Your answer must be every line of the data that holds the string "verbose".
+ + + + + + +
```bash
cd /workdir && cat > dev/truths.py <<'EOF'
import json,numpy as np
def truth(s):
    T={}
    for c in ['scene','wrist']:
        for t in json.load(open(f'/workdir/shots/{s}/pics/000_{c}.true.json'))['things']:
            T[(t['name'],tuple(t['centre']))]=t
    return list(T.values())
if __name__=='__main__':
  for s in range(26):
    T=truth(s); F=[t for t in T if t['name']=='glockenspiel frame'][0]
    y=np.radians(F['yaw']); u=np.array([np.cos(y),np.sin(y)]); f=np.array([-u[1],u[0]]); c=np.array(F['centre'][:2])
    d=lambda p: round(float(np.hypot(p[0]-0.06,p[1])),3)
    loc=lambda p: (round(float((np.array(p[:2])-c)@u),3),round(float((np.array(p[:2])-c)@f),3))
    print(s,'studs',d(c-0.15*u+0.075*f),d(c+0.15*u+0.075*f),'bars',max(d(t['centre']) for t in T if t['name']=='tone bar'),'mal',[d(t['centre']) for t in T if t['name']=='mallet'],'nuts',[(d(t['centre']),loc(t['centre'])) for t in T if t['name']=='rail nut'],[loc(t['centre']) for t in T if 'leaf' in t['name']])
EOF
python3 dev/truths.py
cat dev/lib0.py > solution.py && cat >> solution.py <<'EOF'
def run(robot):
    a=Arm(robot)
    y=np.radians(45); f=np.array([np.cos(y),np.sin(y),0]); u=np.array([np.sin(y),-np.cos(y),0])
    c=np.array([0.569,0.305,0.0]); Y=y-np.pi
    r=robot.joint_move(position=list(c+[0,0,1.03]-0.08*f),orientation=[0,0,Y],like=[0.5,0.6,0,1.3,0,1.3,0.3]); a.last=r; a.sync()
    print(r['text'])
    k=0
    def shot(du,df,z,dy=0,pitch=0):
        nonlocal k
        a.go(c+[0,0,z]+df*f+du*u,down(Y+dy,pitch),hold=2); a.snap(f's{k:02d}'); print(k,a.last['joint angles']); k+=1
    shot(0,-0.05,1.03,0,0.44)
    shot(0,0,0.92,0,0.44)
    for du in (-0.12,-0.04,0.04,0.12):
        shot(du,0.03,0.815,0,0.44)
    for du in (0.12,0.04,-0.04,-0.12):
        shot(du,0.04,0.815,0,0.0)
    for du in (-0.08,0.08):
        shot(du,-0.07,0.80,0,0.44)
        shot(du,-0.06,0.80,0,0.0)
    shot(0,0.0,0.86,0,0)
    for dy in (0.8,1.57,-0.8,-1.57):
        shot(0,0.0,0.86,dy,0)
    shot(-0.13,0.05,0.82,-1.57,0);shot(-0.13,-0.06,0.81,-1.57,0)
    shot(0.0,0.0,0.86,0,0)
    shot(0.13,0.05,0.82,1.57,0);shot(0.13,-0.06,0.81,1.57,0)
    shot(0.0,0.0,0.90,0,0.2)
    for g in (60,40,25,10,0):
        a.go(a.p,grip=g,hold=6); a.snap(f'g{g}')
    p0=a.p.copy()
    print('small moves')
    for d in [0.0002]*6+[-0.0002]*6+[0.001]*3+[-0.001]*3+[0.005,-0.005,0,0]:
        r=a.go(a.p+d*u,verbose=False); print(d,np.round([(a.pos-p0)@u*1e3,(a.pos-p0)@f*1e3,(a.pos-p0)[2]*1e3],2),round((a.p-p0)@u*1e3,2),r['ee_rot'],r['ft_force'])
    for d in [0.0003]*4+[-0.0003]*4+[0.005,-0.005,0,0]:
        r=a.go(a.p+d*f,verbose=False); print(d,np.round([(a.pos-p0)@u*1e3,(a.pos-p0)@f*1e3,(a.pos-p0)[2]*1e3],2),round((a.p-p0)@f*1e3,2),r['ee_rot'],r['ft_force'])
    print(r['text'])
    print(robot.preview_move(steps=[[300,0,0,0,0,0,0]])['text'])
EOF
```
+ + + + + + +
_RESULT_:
        r=a.go(a.p+d*u,verbose=False); print(d,np.round([(a.pos-p0)@u*1e3,(a.pos-p0)@f*1e3,(a.pos-p0)[2]*1e3],2),round((a.p-p0)@u*1e3,2),r['ee_rot'],r['ft_force'])
        r=a.go(a.p+d*f,verbose=False); print(d,np.round([(a.pos-p0)@u*1e3,(a.pos-p0)@f*1e3,(a.pos-p0)[2]*1e3],2),round((a.p-p0)@f*1e3,2),r['ee_rot'],r['ft_force'])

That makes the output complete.